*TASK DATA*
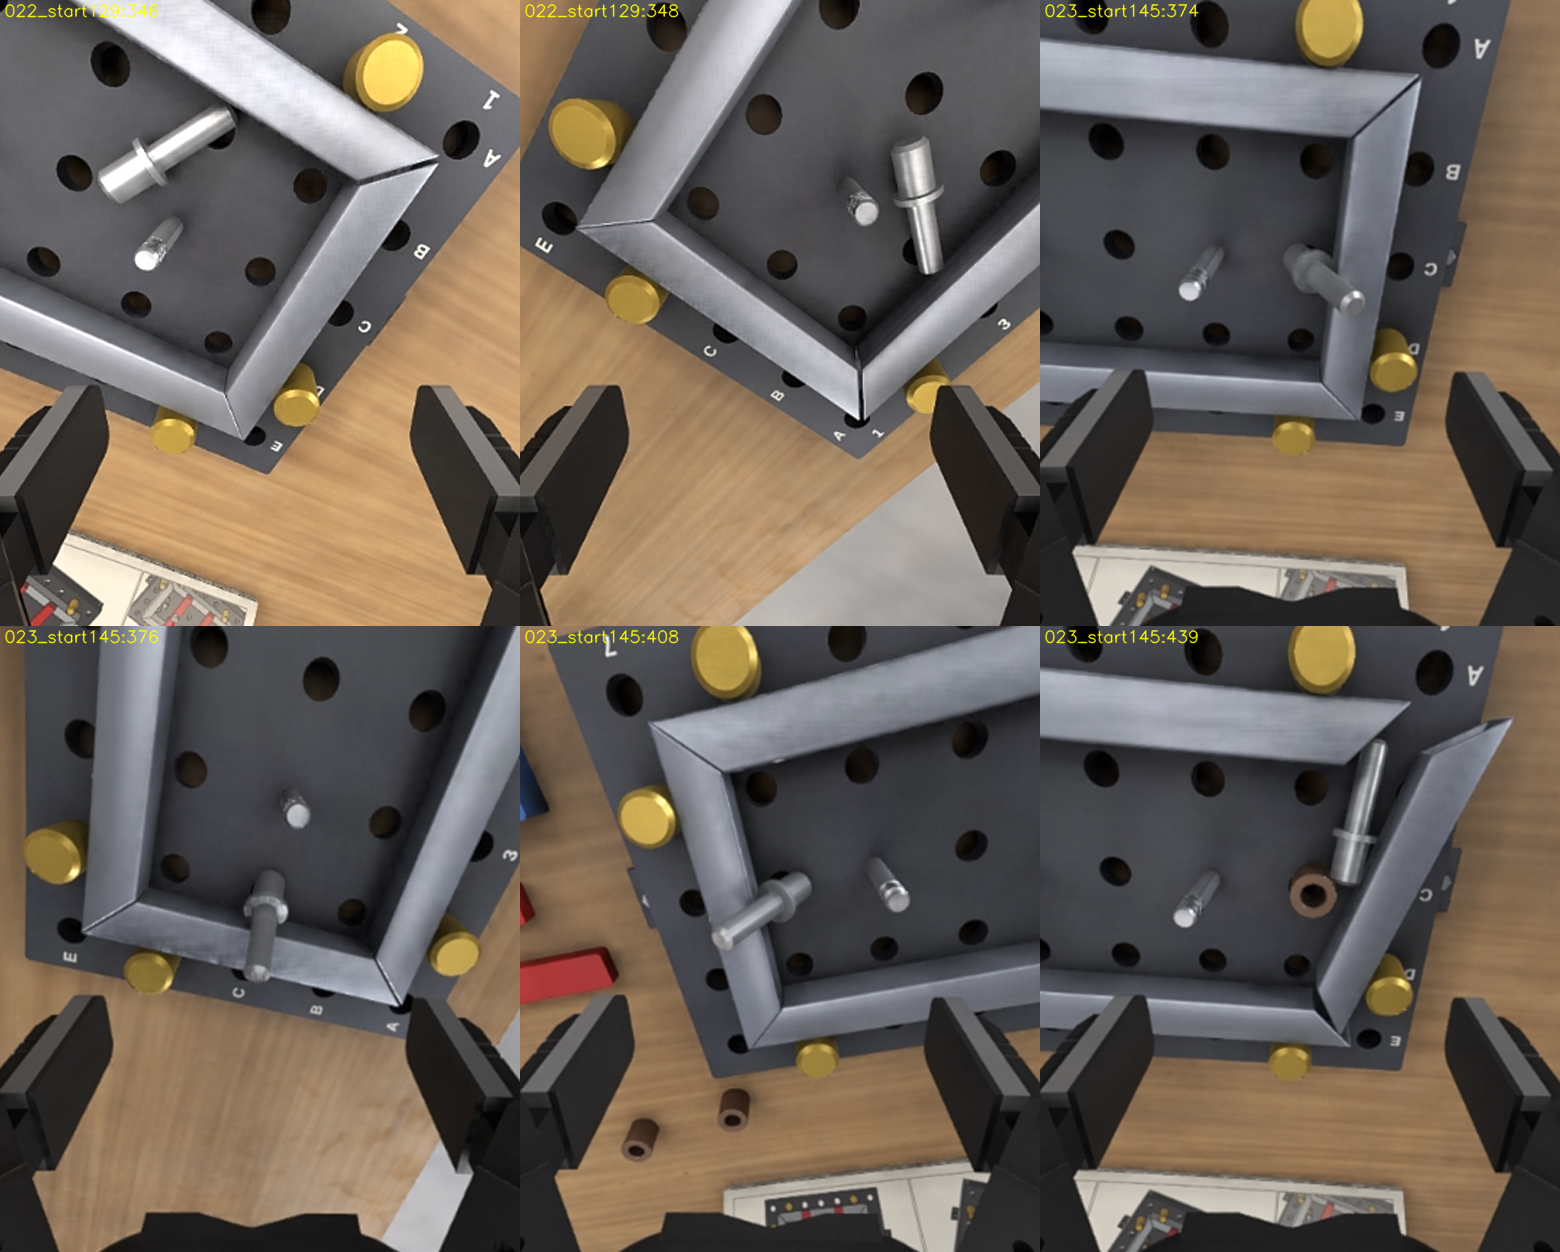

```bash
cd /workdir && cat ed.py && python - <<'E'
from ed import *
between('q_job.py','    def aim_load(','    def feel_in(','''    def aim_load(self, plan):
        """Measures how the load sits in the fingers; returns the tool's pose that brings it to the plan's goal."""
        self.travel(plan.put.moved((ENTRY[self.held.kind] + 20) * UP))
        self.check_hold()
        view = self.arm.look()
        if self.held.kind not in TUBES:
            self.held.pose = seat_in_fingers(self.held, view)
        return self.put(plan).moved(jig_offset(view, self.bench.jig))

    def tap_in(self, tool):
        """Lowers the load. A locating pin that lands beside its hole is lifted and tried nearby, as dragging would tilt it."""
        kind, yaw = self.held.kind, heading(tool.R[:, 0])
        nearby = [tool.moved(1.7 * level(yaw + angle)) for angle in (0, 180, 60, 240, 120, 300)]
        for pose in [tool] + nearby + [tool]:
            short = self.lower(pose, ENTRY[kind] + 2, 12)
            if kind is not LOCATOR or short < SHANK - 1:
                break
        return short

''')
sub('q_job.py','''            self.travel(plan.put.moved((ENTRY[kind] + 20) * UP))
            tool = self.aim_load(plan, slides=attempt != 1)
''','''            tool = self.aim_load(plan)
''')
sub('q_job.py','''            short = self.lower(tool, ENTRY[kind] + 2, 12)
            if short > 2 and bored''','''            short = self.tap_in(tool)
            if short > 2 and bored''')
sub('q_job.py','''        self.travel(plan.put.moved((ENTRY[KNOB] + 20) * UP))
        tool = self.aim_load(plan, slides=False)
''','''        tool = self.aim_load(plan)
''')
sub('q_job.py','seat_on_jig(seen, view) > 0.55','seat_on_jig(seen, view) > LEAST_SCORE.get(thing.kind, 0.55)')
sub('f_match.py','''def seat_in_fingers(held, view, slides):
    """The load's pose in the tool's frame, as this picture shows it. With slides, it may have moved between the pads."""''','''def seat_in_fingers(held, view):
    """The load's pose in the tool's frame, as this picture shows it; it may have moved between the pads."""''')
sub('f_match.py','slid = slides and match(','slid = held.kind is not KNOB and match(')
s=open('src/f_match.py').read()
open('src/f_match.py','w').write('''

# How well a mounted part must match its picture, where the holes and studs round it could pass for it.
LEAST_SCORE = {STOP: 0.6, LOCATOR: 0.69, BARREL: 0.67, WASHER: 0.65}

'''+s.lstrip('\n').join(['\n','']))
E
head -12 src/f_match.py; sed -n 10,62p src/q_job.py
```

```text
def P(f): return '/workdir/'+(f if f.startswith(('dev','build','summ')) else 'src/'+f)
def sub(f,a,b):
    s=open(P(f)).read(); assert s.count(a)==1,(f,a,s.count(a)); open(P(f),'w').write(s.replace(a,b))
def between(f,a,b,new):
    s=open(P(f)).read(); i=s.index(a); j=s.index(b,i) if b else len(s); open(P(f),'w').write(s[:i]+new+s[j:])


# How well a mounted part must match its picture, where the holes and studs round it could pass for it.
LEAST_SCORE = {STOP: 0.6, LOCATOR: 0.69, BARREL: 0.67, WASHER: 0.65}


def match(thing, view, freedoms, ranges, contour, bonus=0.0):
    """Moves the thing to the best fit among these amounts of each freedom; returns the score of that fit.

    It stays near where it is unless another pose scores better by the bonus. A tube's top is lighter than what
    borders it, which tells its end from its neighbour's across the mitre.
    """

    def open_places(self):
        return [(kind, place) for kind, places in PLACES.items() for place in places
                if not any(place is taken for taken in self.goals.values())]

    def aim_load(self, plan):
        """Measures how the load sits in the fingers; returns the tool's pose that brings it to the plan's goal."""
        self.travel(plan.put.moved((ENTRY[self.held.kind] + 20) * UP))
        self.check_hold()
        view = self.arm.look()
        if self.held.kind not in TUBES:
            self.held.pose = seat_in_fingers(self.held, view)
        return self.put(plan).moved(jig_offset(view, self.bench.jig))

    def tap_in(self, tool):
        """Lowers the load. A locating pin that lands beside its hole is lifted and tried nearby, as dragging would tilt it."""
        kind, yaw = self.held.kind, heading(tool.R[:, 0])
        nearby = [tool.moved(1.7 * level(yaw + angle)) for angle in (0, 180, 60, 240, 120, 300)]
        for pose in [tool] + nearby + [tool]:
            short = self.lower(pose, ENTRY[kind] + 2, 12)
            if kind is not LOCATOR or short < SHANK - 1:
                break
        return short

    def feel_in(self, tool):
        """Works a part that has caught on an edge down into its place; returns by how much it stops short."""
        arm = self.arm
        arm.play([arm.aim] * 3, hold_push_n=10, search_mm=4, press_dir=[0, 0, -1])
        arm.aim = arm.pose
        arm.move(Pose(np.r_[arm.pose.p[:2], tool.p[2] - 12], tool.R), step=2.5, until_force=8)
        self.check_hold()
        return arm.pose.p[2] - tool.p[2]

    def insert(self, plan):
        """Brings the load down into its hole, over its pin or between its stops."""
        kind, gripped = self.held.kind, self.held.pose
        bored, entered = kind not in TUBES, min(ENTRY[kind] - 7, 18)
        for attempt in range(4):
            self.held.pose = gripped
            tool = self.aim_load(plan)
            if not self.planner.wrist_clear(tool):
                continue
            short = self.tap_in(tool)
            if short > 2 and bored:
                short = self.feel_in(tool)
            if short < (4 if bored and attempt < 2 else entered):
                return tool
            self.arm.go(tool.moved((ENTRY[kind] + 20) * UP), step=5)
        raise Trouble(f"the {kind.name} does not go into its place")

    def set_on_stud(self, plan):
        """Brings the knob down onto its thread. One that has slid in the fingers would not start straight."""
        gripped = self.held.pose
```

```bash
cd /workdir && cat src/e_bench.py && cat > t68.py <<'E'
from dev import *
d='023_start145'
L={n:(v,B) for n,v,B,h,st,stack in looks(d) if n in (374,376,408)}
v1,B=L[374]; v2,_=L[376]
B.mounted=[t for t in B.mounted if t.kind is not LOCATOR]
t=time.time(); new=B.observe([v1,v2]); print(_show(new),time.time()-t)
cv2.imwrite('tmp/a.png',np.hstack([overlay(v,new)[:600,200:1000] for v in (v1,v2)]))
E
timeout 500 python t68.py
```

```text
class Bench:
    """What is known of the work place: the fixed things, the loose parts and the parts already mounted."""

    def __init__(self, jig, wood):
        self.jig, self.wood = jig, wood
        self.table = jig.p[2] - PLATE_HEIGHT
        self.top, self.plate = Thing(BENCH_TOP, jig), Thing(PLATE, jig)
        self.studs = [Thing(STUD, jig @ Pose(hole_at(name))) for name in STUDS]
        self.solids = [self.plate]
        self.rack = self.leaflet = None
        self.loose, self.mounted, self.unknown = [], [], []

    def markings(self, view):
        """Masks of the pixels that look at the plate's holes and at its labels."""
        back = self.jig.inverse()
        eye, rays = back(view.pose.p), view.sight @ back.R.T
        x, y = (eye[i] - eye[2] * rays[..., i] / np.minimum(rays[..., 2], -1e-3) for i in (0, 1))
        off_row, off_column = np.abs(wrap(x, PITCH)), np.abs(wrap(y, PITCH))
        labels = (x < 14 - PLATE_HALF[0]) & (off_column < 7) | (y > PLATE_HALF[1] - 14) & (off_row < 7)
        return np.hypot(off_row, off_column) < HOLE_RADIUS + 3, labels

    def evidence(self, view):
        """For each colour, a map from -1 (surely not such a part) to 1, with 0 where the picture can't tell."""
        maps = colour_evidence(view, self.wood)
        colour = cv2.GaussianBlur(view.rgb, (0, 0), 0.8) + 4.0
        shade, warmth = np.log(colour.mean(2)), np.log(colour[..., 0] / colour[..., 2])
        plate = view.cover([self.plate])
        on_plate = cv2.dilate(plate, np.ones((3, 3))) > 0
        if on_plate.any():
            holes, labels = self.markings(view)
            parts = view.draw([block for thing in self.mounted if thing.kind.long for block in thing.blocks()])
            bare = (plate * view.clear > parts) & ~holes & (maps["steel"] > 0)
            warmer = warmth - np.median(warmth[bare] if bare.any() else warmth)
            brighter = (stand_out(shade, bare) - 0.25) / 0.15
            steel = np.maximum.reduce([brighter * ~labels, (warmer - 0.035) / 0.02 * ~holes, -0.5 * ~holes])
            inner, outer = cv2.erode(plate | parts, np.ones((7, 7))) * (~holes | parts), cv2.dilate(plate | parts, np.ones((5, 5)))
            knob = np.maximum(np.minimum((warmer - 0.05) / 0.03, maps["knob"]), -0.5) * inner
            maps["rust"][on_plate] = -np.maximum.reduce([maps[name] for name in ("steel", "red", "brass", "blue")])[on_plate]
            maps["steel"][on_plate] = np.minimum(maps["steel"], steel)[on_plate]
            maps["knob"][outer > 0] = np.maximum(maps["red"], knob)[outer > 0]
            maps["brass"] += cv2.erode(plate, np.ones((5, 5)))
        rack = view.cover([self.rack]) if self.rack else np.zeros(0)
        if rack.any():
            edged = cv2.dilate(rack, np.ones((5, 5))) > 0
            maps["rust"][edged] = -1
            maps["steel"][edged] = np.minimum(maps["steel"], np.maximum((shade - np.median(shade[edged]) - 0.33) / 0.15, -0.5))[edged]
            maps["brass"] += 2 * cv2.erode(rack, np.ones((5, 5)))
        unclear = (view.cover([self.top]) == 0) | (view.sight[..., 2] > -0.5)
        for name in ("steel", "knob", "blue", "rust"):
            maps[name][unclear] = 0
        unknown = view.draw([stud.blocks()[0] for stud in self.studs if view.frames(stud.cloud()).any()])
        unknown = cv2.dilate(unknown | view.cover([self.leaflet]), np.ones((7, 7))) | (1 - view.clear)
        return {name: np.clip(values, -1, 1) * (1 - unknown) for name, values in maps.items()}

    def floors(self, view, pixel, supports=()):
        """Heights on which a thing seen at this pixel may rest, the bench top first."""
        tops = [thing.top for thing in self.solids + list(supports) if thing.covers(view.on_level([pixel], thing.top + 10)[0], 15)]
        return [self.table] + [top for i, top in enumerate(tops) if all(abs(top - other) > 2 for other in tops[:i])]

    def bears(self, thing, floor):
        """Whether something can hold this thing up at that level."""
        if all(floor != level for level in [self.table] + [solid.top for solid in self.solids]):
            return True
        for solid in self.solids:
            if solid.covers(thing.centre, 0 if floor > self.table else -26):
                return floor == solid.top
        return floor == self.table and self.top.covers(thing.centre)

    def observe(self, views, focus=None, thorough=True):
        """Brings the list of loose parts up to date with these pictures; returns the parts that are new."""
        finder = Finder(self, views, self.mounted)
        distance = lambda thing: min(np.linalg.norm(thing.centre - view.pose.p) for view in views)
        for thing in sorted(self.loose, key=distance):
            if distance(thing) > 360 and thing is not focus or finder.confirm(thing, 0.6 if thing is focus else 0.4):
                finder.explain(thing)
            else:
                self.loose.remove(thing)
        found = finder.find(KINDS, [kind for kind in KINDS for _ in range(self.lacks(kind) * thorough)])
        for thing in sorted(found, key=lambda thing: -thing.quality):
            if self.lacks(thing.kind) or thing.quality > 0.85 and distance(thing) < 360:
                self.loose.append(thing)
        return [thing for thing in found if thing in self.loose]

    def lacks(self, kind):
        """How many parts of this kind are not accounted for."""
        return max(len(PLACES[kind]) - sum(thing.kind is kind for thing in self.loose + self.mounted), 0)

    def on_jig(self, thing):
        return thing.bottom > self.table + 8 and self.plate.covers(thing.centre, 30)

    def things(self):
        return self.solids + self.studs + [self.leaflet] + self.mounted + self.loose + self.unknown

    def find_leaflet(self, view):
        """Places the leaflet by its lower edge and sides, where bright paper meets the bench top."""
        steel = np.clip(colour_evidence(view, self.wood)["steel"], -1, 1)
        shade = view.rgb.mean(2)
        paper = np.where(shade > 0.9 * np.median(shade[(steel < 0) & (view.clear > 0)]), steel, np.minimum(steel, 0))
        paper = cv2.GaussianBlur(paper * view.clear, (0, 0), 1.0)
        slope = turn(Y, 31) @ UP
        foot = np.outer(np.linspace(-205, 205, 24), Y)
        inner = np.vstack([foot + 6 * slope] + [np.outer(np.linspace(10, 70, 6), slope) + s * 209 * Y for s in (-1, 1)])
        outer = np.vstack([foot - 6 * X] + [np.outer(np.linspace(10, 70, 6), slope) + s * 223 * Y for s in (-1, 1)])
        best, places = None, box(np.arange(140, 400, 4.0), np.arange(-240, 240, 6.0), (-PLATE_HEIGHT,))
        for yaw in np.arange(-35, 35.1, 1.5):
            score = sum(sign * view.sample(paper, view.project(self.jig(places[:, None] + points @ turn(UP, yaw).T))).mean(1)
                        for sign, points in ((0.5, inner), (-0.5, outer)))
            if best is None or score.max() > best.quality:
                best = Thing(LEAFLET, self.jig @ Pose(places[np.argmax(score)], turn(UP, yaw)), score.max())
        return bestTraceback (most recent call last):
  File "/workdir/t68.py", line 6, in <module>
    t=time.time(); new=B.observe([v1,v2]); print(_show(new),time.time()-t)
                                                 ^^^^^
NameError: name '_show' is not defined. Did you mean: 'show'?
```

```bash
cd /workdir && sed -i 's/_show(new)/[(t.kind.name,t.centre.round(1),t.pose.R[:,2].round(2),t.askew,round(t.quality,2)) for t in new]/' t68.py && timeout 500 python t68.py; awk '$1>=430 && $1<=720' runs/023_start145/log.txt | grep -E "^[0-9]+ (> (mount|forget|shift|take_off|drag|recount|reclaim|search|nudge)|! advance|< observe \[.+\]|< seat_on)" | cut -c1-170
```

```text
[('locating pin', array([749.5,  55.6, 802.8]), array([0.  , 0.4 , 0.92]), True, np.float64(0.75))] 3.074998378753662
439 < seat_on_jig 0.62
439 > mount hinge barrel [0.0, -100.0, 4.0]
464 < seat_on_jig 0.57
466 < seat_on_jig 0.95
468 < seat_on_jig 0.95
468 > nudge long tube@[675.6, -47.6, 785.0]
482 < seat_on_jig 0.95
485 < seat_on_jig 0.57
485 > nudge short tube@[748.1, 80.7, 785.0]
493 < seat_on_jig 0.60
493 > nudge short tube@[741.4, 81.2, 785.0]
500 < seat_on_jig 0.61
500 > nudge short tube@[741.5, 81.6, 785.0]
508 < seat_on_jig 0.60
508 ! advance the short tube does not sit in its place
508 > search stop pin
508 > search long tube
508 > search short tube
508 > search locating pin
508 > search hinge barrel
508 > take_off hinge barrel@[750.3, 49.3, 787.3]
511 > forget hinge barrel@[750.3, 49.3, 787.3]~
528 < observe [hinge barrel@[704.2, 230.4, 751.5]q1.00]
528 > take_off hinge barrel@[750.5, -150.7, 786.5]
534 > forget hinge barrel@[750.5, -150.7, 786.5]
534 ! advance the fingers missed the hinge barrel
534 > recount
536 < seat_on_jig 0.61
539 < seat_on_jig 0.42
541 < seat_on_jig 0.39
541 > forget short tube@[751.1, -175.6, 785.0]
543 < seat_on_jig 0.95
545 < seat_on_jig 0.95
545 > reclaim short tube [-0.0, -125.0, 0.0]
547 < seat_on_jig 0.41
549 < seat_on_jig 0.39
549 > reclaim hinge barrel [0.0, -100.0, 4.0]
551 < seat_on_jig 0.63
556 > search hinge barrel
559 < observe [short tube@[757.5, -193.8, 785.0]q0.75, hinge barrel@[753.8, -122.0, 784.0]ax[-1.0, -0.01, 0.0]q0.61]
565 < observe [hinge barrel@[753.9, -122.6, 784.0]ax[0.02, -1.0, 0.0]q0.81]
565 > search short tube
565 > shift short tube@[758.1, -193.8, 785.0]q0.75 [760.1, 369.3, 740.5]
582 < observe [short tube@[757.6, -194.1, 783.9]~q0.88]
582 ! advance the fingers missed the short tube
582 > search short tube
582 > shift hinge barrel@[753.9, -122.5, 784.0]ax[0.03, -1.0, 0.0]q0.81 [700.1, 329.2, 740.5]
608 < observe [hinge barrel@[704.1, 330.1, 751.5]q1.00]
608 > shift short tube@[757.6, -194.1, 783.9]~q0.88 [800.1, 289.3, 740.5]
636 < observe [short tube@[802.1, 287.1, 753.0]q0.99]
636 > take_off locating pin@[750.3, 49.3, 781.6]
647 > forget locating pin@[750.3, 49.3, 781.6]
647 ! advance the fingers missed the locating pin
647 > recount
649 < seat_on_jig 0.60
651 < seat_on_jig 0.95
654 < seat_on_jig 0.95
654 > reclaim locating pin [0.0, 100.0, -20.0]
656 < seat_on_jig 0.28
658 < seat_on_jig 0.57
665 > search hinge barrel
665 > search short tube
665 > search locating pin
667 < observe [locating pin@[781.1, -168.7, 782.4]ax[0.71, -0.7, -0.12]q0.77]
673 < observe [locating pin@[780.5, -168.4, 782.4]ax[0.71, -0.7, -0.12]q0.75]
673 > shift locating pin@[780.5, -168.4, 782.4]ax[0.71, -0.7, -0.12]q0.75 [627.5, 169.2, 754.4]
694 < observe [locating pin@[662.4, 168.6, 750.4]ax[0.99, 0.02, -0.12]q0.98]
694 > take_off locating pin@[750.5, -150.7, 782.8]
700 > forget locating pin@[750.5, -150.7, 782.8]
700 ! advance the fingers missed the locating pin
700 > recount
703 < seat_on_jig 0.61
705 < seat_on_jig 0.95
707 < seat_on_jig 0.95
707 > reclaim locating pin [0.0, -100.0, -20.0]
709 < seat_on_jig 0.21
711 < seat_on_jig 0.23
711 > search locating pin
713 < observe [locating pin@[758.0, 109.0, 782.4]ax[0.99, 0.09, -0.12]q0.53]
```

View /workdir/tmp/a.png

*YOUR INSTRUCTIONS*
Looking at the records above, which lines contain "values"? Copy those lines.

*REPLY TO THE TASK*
                if not any(place is taken for taken in self.goals.values())]
        return {name: np.clip(values, -1, 1) * (1 - unknown) for name, values in maps.items()}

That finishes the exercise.